To Jack Fowler’s argument that if I had studied plant science at a university in a mid-20th-century Marxist country, I would have learnt wrong science, of a sort that led to the death of millions: that’s kind of the point, Jack. That (non-Darwinian!) Marxist plant science was wrong science, as was demonstrated by its failure in practice … which is why it is no longer taught anywhere. Presumably Jack thinks that Hinduism is wrong religion. What practical test would demonstrate that, Jack? Causing Hinduism to no longer be believed in anywhere? Of course there isn’t one. Hinduism persists because it feels right to Hindus, just as Christianity feels right to Christians. All together now, you know the tune: “Feelings, wo wo wo feelings …” It is interior and relative. I’m fine with that if it gives purpose to your life; but relative is what it is.

To readers who scoff at my saying that scientific knowledge has not changed in 500, 1000, or 1500 years: I never said such a thing, nor ever would say anything so obviously daft. I said that church teachings have changed, and so they are relative in time, which seems to me indisputable, and makes the Pope’s ramblings about “relativism” nugatory. The teachings of the Catholic Church have changed a lot in my lifetime. I often hear conservative Catholic friends and colleagues complaining about this. Indeed, I once heard the founder of National Review complain about it; and since that gentleman rarely said anything he didn’t give written expression to, someone with more time than I have could, I am sure, come up with a reference.

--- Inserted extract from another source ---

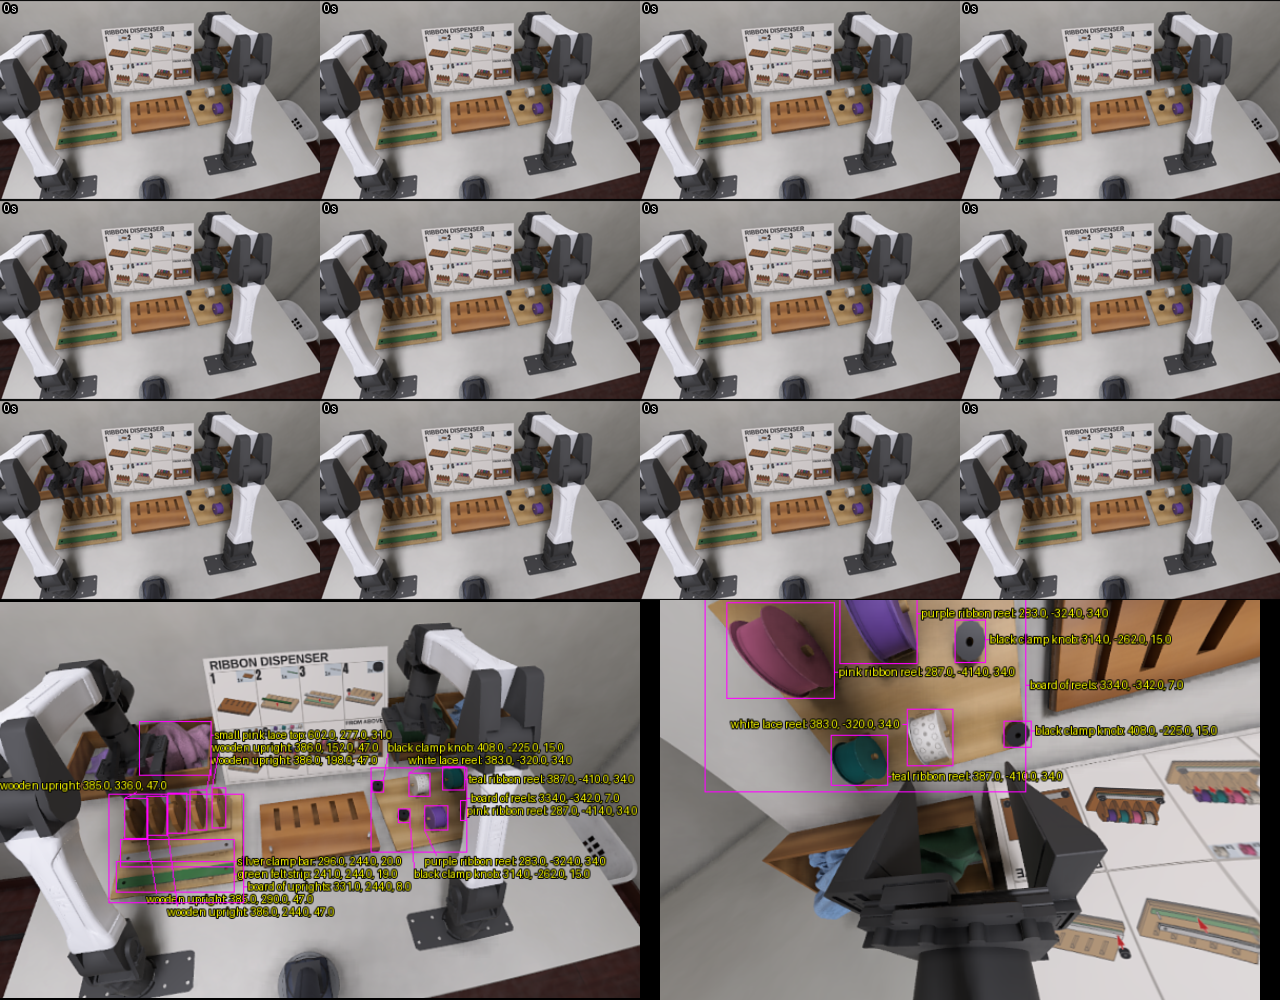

Scientific method has only been around since the later 17th century, since when it has uncovered innumerable true facts about the world, to the immense benefit of all. The truths of science are tested constantly against reality, and improved — sometimes discarded — when they fail the tests. Careful enquiry, classification, and measurement; comparison with the inquiries of others; discussion and publication; test against observation and experiment; that is how we learn truths about the world. There isn’t another way. The truths of religion are revealed … to individuals … as interior, subjective experiences … with different individuals receiving and interpreting thm differently. That’s relative.

Boy, how I love the Enlightenment!

John Derbyshire — Mr. Derbyshire is a former contributing editor of National Review.